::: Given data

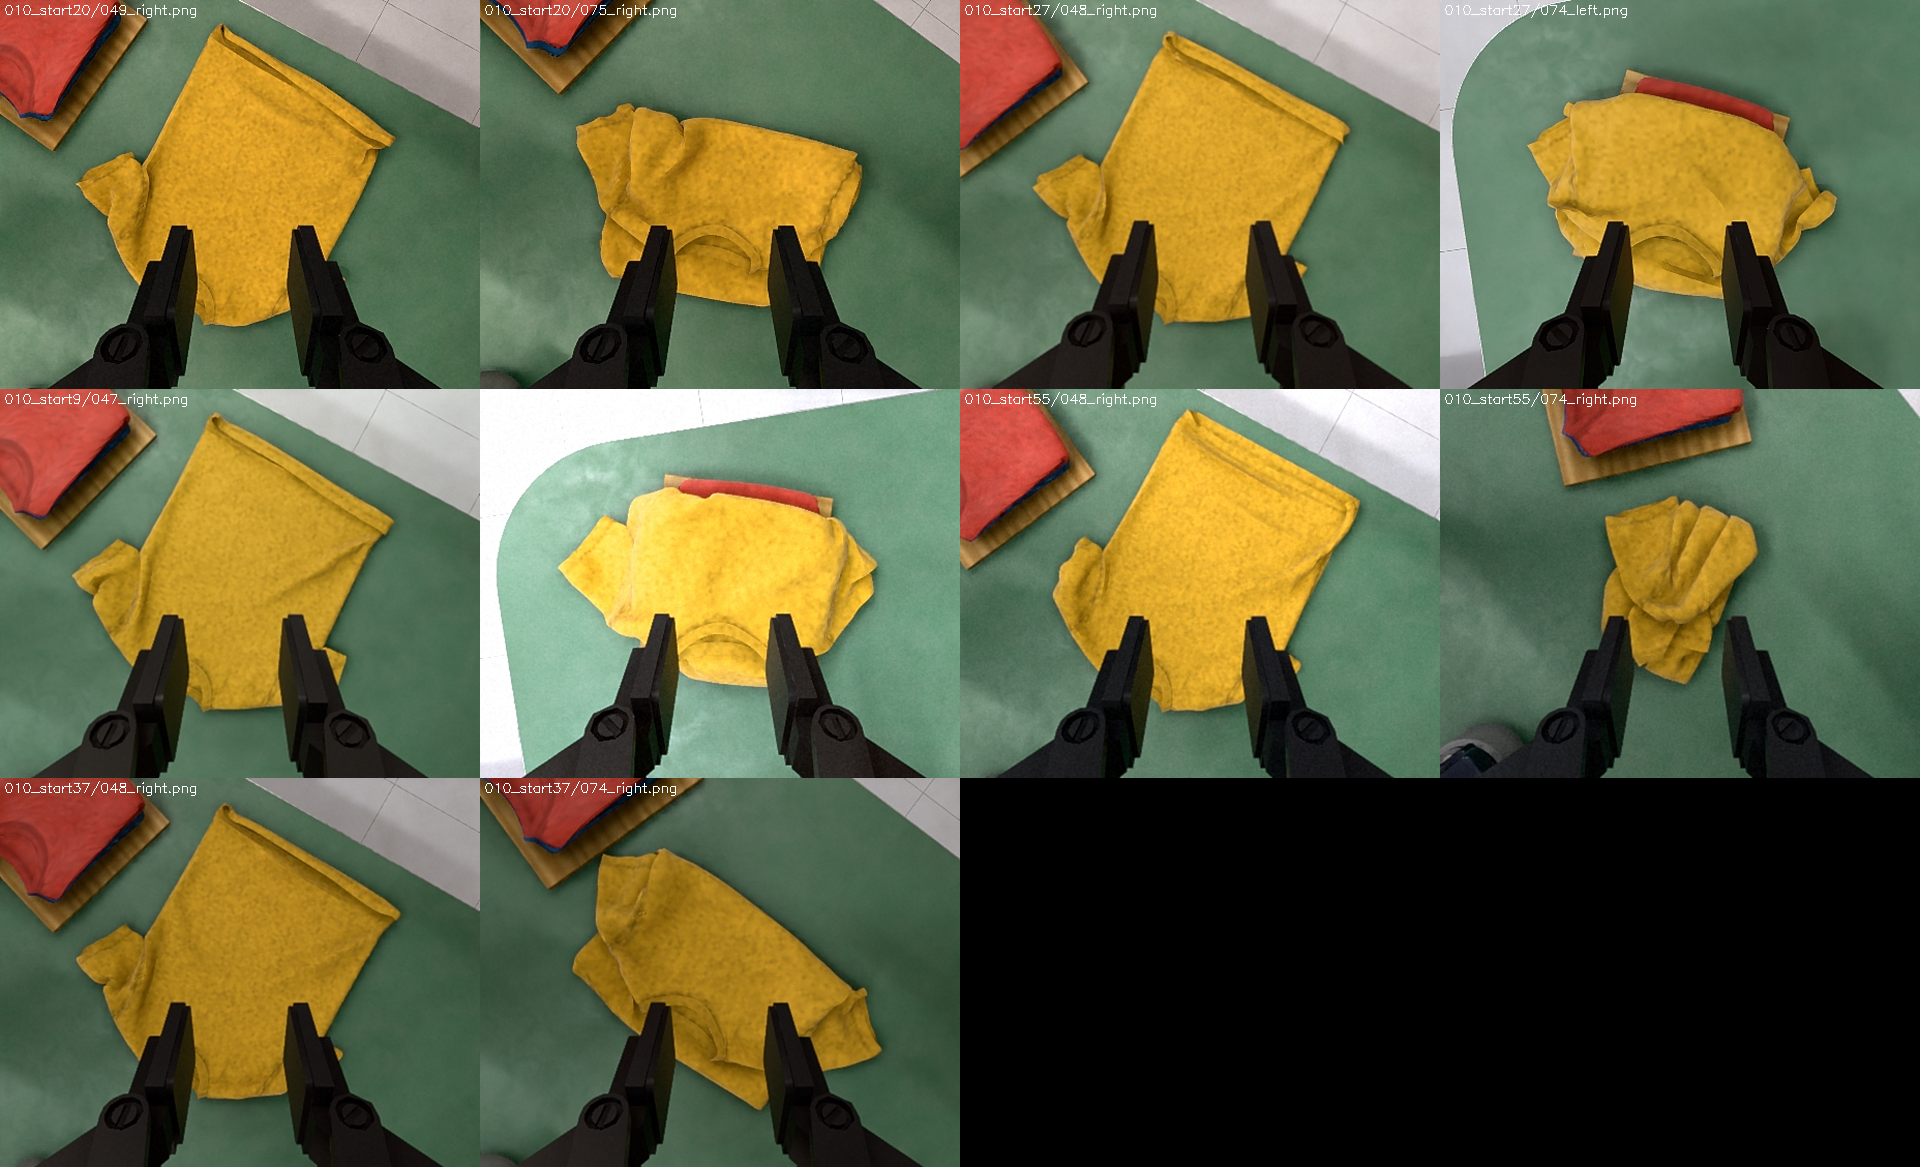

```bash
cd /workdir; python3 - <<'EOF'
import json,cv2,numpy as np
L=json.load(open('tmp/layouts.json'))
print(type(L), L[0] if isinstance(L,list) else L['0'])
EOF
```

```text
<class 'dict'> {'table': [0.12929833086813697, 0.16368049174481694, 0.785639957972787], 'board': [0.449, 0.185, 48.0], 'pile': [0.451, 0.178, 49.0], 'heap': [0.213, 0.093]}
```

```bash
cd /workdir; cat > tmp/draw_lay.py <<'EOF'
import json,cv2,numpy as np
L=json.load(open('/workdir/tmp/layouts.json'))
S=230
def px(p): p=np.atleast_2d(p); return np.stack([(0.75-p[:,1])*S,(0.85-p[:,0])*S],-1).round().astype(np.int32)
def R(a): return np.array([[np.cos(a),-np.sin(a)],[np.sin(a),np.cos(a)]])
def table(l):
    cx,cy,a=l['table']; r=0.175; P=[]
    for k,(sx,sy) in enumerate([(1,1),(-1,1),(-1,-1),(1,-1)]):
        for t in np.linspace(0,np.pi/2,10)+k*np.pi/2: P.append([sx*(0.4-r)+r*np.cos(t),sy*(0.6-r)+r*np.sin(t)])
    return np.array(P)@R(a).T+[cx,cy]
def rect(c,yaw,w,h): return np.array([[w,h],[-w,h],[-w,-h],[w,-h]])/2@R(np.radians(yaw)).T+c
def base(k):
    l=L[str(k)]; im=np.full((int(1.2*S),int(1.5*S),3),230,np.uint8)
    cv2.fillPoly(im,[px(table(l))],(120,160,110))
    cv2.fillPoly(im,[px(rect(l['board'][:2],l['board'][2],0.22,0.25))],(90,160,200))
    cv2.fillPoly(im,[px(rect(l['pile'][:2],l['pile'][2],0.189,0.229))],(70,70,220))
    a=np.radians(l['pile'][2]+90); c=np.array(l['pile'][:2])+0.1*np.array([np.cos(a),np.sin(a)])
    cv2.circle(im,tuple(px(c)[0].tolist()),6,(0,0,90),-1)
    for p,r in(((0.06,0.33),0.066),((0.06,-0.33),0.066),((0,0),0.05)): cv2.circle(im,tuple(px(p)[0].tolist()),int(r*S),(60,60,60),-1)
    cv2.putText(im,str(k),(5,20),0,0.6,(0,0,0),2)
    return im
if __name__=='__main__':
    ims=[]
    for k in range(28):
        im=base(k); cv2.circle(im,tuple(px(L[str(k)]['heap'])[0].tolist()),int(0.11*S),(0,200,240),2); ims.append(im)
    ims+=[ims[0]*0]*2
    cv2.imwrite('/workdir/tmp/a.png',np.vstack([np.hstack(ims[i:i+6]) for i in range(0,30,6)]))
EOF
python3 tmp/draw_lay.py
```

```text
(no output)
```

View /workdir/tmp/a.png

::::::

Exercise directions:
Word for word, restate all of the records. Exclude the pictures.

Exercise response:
```bash
cd /workdir; python3 - <<'EOF'
import json,cv2,numpy as np
L=json.load(open('tmp/layouts.json'))
print(type(L), L[0] if isinstance(L,list) else L['0'])
EOF
```

```text
<class 'dict'> {'table': [0.12929833086813697, 0.16368049174481694, 0.785639957972787], 'board': [0.449, 0.185, 48.0], 'pile': [0.451, 0.178, 49.0], 'heap': [0.213, 0.093]}
```

```bash
cd /workdir; cat > tmp/draw_lay.py <<'EOF'
import json,cv2,numpy as np
L=json.load(open('/workdir/tmp/layouts.json'))
S=230
def px(p): p=np.atleast_2d(p); return np.stack([(0.75-p[:,1])*S,(0.85-p[:,0])*S],-1).round().astype(np.int32)
def R(a): return np.array([[np.cos(a),-np.sin(a)],[np.sin(a),np.cos(a)]])
def table(l):
    cx,cy,a=l['table']; r=0.175; P=[]
    for k,(sx,sy) in enumerate([(1,1),(-1,1),(-1,-1),(1,-1)]):
        for t in np.linspace(0,np.pi/2,10)+k*np.pi/2: P.append([sx*(0.4-r)+r*np.cos(t),sy*(0.6-r)+r*np.sin(t)])
    return np.array(P)@R(a).T+[cx,cy]
def rect(c,yaw,w,h): return np.array([[w,h],[-w,h],[-w,-h],[w,-h]])/2@R(np.radians(yaw)).T+c
def base(k):
    l=L[str(k)]; im=np.full((int(1.2*S),int(1.5*S),3),230,np.uint8)
    cv2.fillPoly(im,[px(table(l))],(120,160,110))
    cv2.fillPoly(im,[px(rect(l['board'][:2],l['board'][2],0.22,0.25))],(90,160,200))
    cv2.fillPoly(im,[px(rect(l['pile'][:2],l['pile'][2],0.189,0.229))],(70,70,220))
    a=np.radians(l['pile'][2]+90); c=np.array(l['pile'][:2])+0.1*np.array([np.cos(a),np.sin(a)])
    cv2.circle(im,tuple(px(c)[0].tolist()),6,(0,0,90),-1)
    for p,r in(((0.06,0.33),0.066),((0.06,-0.33),0.066),((0,0),0.05)): cv2.circle(im,tuple(px(p)[0].tolist()),int(r*S),(60,60,60),-1)
    cv2.putText(im,str(k),(5,20),0,0.6,(0,0,0),2)
    return im
if __name__=='__main__':
    ims=[]
    for k in range(28):
        im=base(k); cv2.circle(im,tuple(px(L[str(k)]['heap'])[0].tolist()),int(0.11*S),(0,200,240),2); ims.append(im)
    ims+=[ims[0]*0]*2
    cv2.imwrite('/workdir/tmp/a.png',np.vstack([np.hstack(ims[i:i+6]) for i in range(0,30,6)]))
EOF
python3 tmp/draw_lay.py
```

```text
(no output)
```

View /workdir/tmp/a.png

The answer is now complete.